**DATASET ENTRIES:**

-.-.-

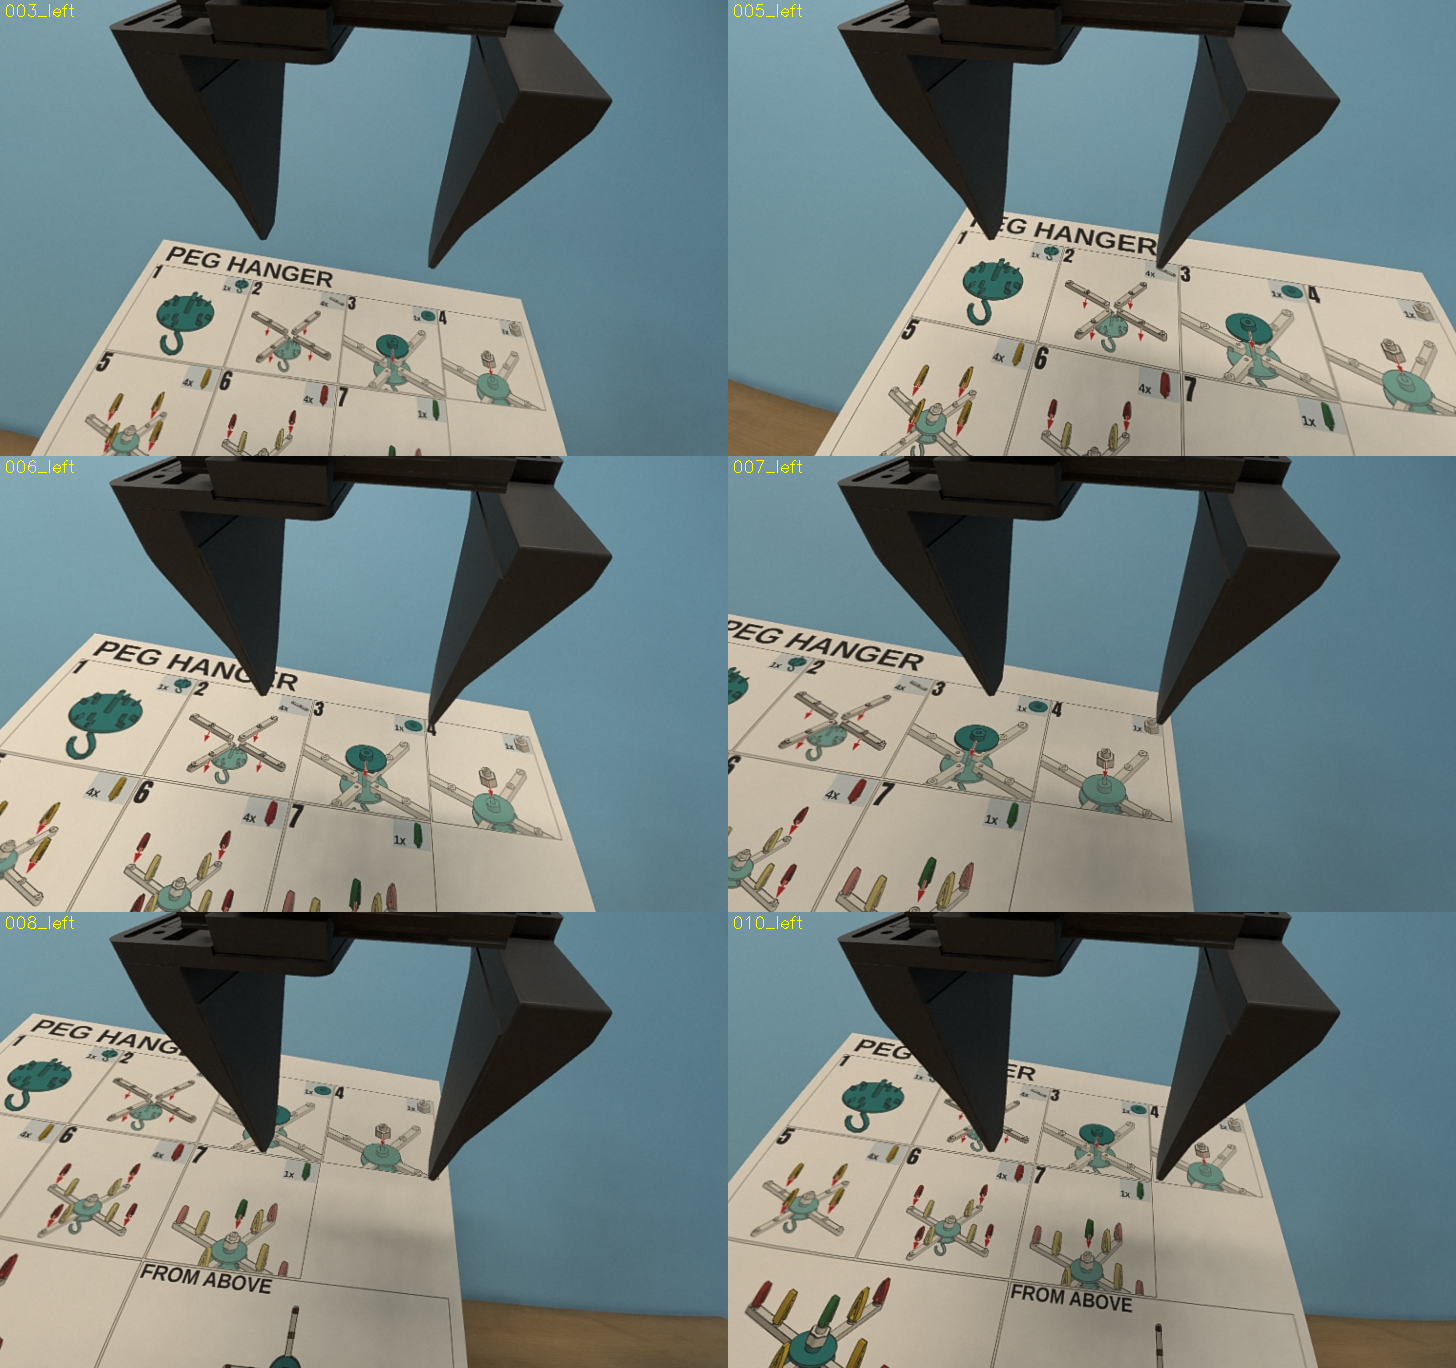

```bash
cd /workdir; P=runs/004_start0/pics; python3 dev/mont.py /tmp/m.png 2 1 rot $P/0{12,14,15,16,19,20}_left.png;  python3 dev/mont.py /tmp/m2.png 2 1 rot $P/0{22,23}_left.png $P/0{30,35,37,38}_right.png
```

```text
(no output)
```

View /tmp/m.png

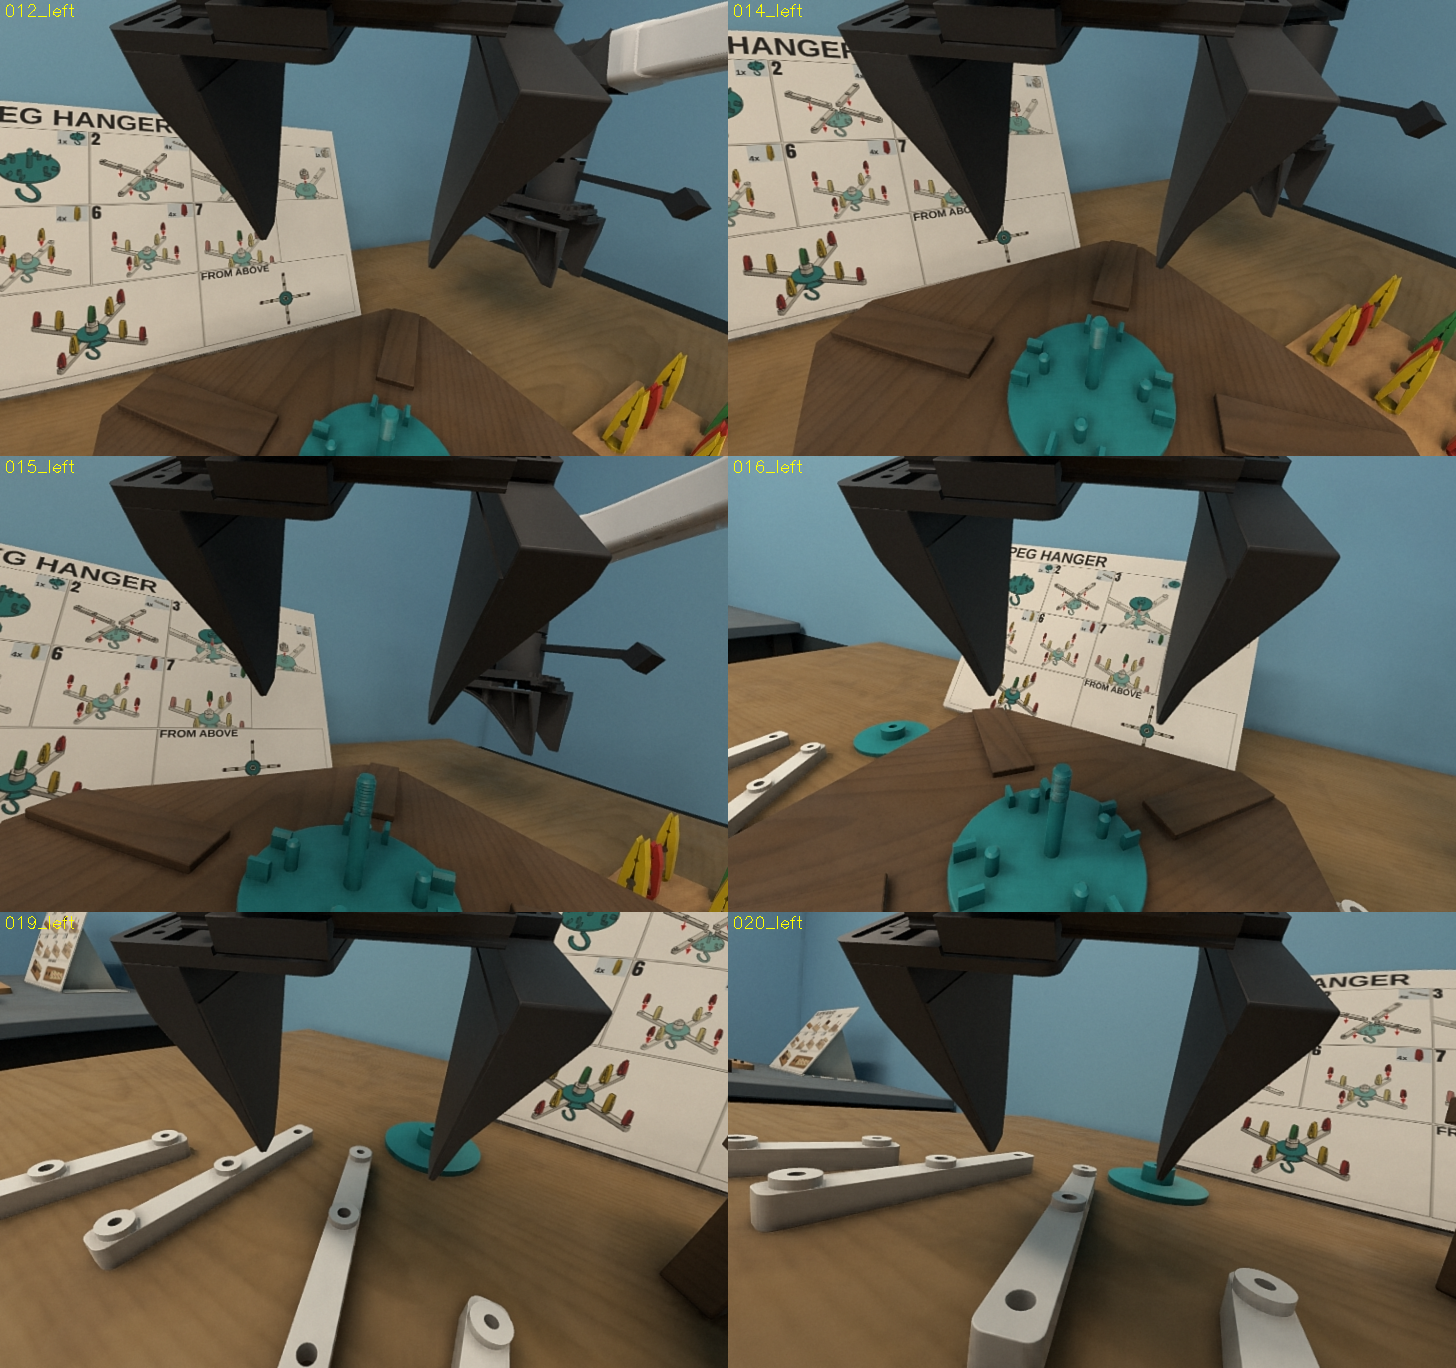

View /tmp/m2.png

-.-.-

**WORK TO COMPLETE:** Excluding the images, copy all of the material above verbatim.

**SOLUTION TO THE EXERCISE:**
```bash
cd /workdir; P=runs/004_start0/pics; python3 dev/mont.py /tmp/m.png 2 1 rot $P/0{12,14,15,16,19,20}_left.png;  python3 dev/mont.py /tmp/m2.png 2 1 rot $P/0{22,23}_left.png $P/0{30,35,37,38}_right.png
```

```text
(no output)
```

View /tmp/m.png


View /tmp/m2.png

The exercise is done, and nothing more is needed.